How to build your expert status with personal anecdotes
Deep in the bowels of a West End theatre, there’s an old seat – long since discarded.
Blow off the dust and you’ll see a faded number. You can just about read it:
“13”.
It was removed from Row Q of the stalls in a refit. But I’m told it’s still there, flea-bitten and ragged. And if you check the underside, there’s still a wooden panel – containing a dent that was made 30 years ago by none other than…
…My head.
It’s true. In fact, if you go to see Wicked, you can ask them – maybe they’ll let you see it?
Because that’s where my head collided (at speed) with the underside of the seat. One fateful night at London’s Apollo Victoria.
I ought to explain…
Back in my student days at UCL, I worked at this theatre. Long before Wicked came along, it was home to Starlight Express – Andrew Lloyd Webber’s tuneless musical where the whole cast is on roller skates, pretending to be the engines and carriages in a kid’s train set.
(Now, if I add that I’m not much of a skater, maybe you can guess the ending?)
I did every job in that place. Box Office. Bar. Usher. Occasional stage crew. And once or twice a month, night-watchman.
Yep, they gave me the keys and a torch, switched off the lights, and left me alone in the place. From kicking-out time at midnight till the cleaners arrived at 6am, I’d be there, rattling around in the dark, hoping all the tales of ghosts were fake – and jumping out of my skin every time the rickety backstage lift moved of its own accord.
Anyway – after a few shifts, word spread front-of-house: “James is on overnights!”
And that was a VERY BIG DEAL!
See, the stage for that show was converted into a giant skating track. It stretched out around the stalls and across the front of the circle.
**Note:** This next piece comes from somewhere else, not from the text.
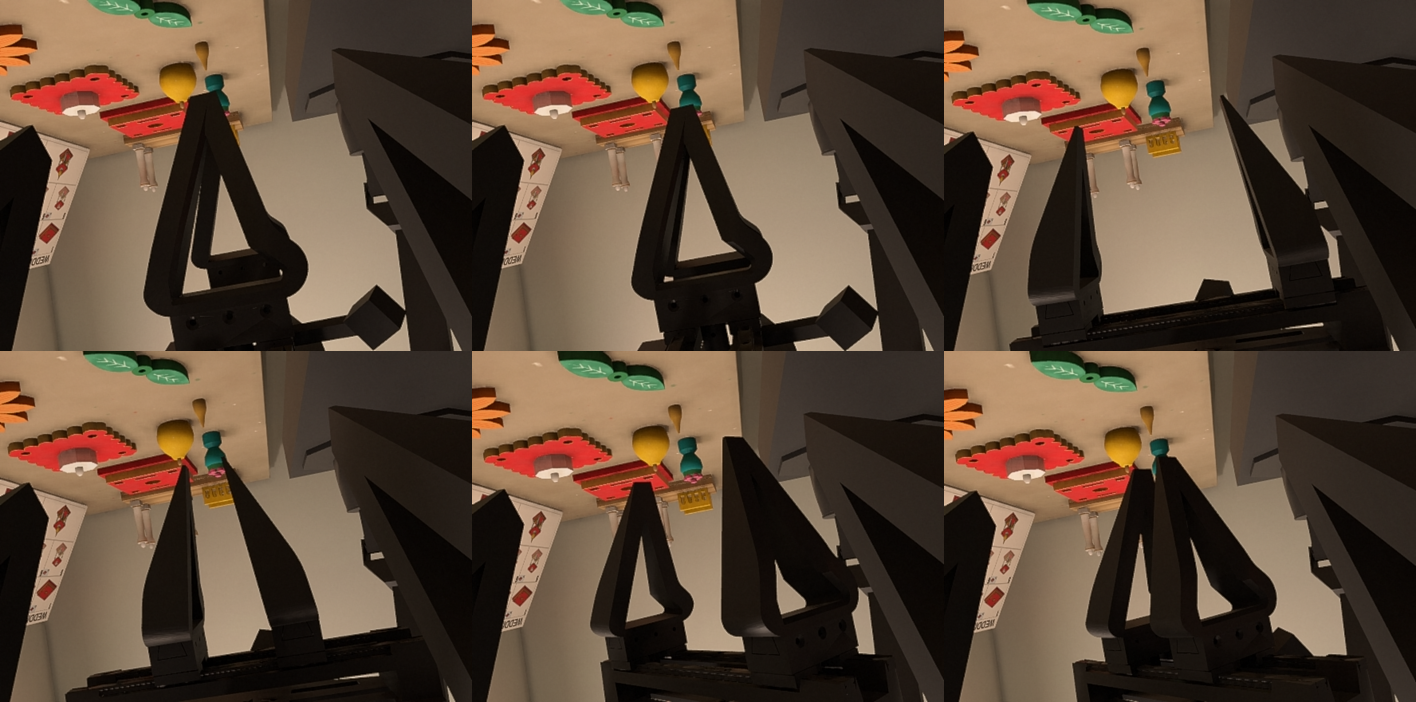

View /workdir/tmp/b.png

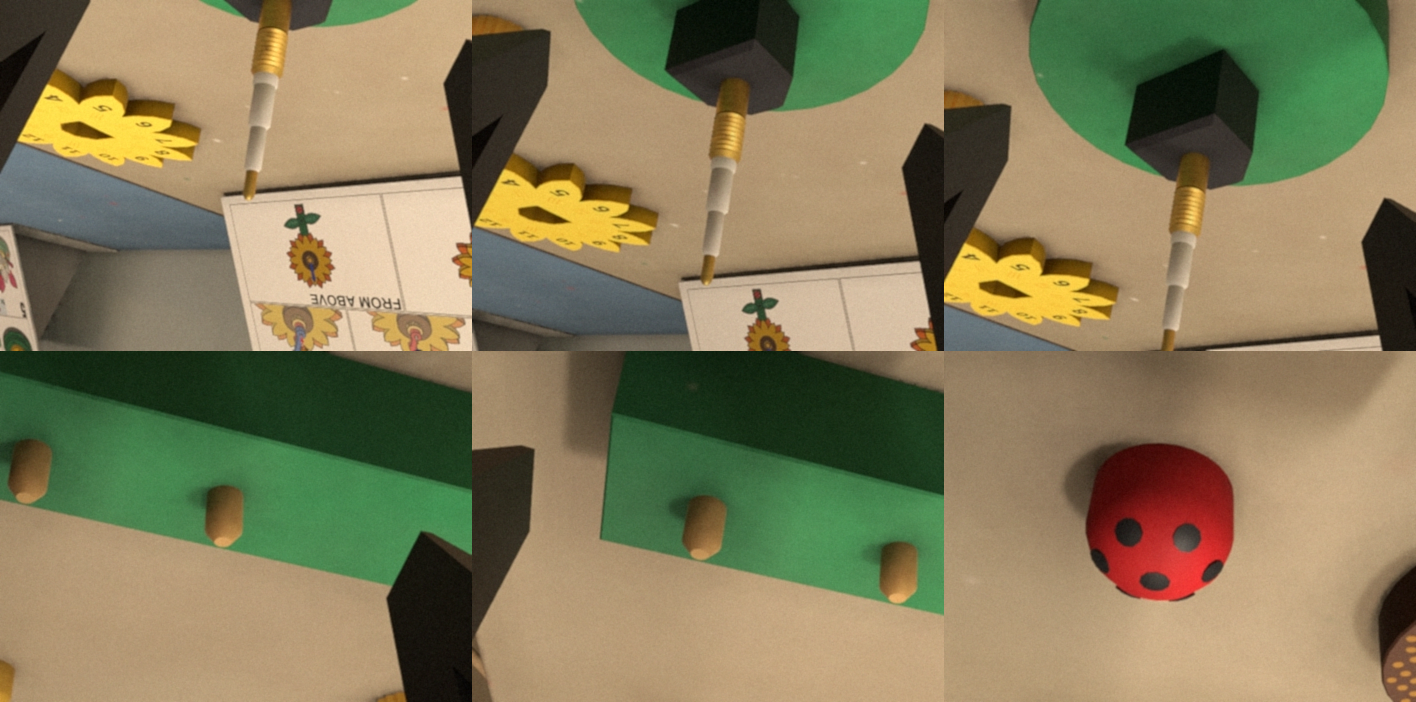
And a small section of it jutted out from the stage, circling the best seats.
Truly, it was one of the best skating tracks anywhere in the world. So anyone would jump at the chance to skate on it, if only they could.
Plus, most of our usherettes were out-of-work dancers who longed to be in the show. They’d have donated kidneys to get 5 minutes’ practice.
So one by one, they made eyes at me – begging to be let in.
And I’m rubbish at saying “NO”!
Before I knew it, I was running an impromptu skating club (that could have got us all fired). They’d come to the stage door with our secret knock just after midnight. Then grab some skates from backstage…hack into the lighting grid…and spend the whole night whizzing around amid the empty seats.
I shouldn’t have joined in.
Definitely, shouldn’t.
I didn’t have their natural dexterity. Or balance. Or training! So I should have sat on the sidelines and watched.
But no. I figured “I can do that”…
…Then found out at 40 miles per hour that I was wrong. I couldn’t!
My first time round the perimeter track, I was crawling at a snail’s pace. Until one of the better skaters zoomed up behind me and pushed me at full force.
I was in serious trouble.
I came flying onto the stage, around the top of a ramp in a semi-circle – on a single wheel.
Inadvertently performing a stunt that the best skater in the show had taken 5 years to perfect.
I made it!
But I was lucky. Quite a few cast members had flown off that section in the past. Limbs broken; careers written off…I’d got off lightly.
Um, except I hadn’t. Because…
Remember I mentioned that bit of track that shot out from the stage? Well I was on it now, all of a sudden. Hurtling, and terrified.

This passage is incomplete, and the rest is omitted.